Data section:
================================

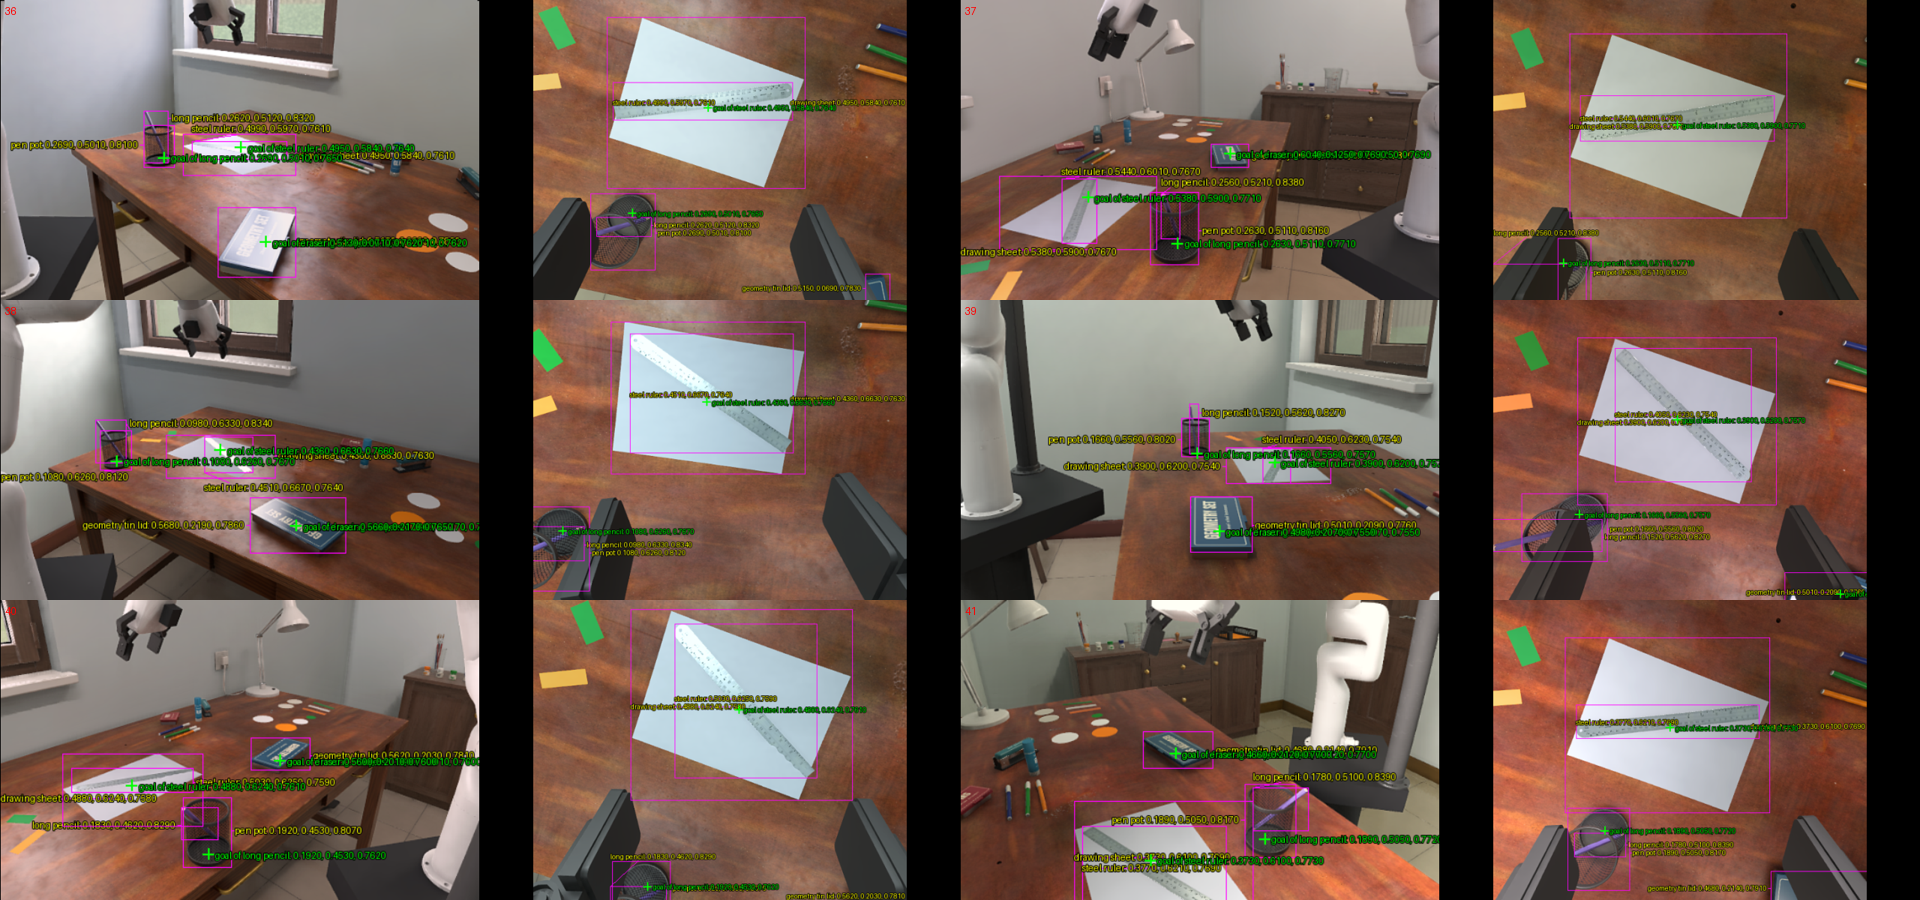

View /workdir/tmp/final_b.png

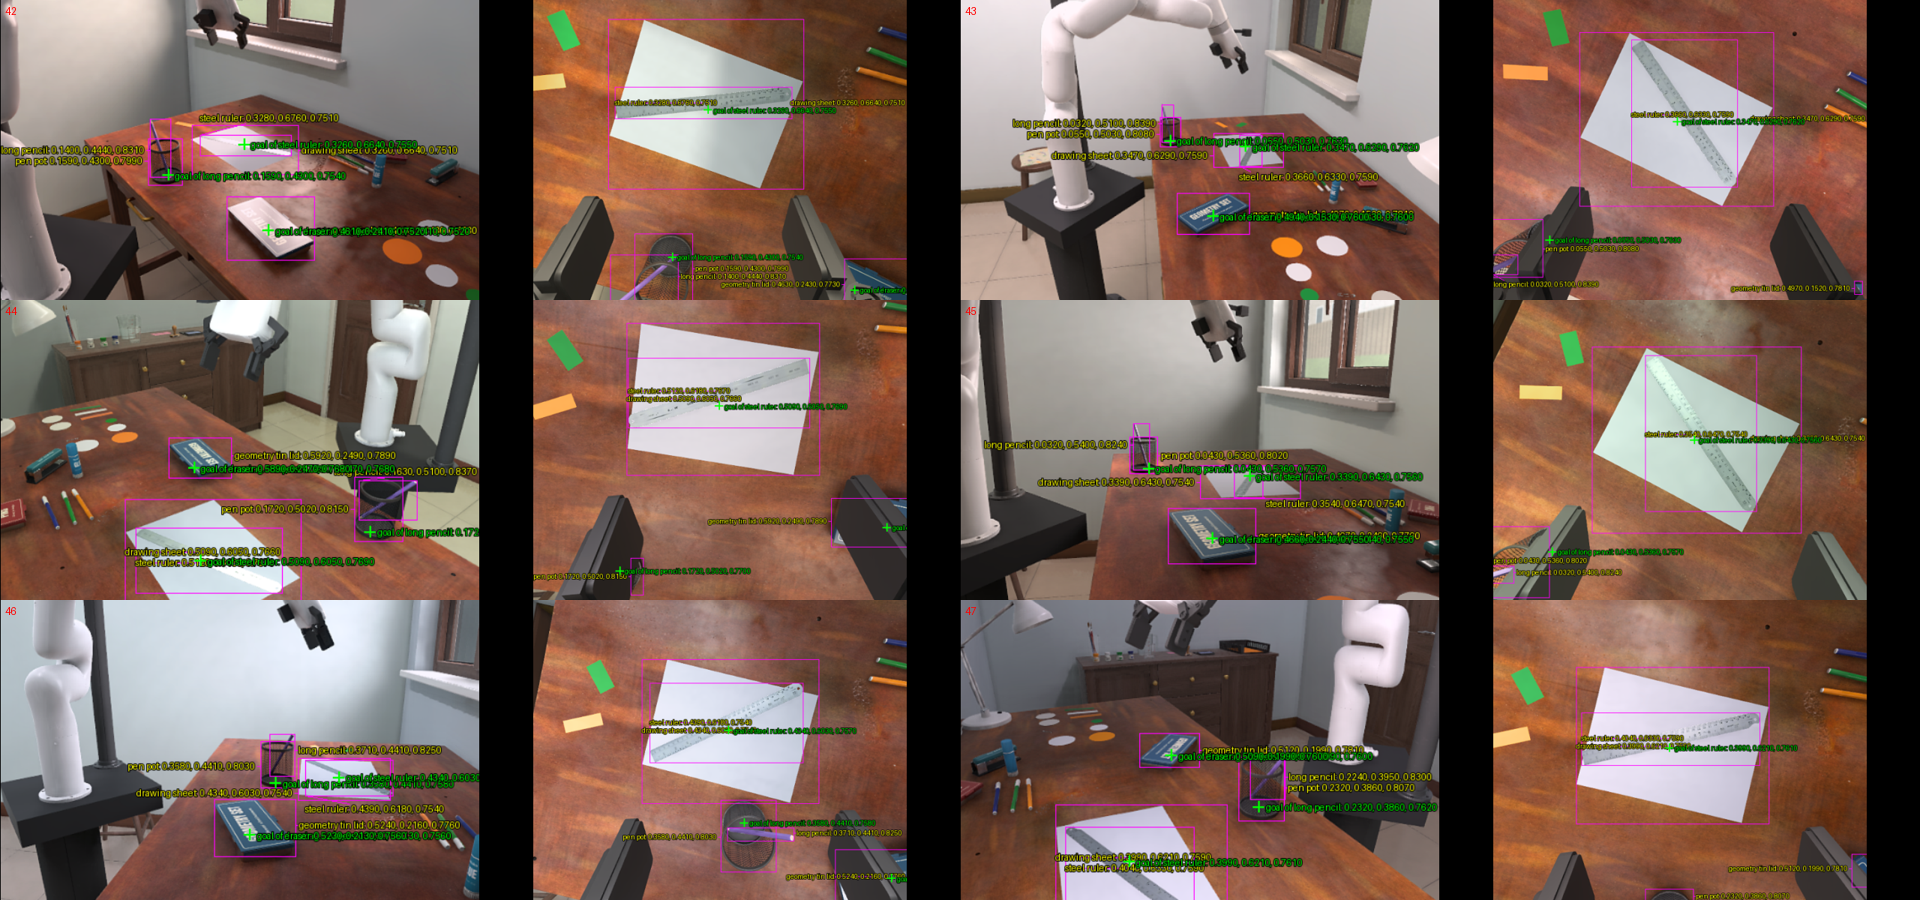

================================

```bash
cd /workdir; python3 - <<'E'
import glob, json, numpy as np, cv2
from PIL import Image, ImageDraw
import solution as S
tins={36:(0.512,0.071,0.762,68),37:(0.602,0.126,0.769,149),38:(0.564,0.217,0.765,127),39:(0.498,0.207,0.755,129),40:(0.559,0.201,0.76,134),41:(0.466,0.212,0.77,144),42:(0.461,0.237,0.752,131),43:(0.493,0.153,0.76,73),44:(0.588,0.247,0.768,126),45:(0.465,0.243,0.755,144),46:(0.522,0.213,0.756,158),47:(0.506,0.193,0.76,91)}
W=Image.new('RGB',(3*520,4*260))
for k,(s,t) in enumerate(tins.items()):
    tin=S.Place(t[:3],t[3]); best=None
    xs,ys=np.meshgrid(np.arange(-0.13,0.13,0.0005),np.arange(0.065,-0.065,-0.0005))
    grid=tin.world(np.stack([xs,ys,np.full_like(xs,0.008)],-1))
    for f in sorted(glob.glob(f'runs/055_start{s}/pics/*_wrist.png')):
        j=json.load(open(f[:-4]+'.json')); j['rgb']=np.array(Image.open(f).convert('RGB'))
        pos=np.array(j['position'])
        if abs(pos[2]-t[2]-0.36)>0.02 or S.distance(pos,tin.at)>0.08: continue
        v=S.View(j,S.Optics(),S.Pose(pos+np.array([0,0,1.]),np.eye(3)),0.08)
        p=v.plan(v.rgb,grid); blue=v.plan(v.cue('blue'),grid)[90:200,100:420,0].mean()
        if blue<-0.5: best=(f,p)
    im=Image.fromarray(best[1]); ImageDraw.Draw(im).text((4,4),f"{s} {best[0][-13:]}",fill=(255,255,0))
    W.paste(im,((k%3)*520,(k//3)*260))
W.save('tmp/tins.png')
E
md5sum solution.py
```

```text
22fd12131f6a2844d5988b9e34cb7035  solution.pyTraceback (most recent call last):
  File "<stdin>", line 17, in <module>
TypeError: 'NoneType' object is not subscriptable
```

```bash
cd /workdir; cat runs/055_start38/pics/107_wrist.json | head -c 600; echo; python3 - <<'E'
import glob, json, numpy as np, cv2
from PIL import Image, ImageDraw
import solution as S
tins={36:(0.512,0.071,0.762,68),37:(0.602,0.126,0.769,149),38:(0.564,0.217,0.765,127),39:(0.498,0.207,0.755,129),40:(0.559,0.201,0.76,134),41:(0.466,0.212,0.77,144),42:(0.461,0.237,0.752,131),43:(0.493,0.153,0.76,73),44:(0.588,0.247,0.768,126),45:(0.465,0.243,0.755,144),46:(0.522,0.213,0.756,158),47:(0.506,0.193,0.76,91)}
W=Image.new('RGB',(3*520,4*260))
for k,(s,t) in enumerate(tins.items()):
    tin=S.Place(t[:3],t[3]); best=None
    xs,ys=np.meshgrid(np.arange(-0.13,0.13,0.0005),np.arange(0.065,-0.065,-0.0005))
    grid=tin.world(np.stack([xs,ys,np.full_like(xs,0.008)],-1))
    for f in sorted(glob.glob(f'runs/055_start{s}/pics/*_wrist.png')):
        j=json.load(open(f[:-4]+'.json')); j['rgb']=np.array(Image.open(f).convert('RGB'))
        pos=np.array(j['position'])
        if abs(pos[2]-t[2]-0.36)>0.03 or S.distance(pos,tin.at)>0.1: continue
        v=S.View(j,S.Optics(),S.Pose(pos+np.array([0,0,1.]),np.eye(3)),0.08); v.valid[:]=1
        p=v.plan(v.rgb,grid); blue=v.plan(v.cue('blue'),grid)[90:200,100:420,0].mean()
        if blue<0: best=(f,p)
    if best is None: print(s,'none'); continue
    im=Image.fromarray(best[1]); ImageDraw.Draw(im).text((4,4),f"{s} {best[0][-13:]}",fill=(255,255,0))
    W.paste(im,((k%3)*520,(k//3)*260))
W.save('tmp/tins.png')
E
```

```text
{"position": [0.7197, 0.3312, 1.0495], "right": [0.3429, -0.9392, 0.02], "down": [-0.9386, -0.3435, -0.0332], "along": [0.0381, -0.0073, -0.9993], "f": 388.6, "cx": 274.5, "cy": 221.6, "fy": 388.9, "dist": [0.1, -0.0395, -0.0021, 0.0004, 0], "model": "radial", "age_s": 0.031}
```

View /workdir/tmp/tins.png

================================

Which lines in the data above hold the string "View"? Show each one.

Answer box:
View /workdir/tmp/final_b.png
        v=S.View(j,S.Optics(),S.Pose(pos+np.array([0,0,1.]),np.eye(3)),0.08)
        v=S.View(j,S.Optics(),S.Pose(pos+np.array([0,0,1.]),np.eye(3)),0.08); v.valid[:]=1
View /workdir/tmp/tins.png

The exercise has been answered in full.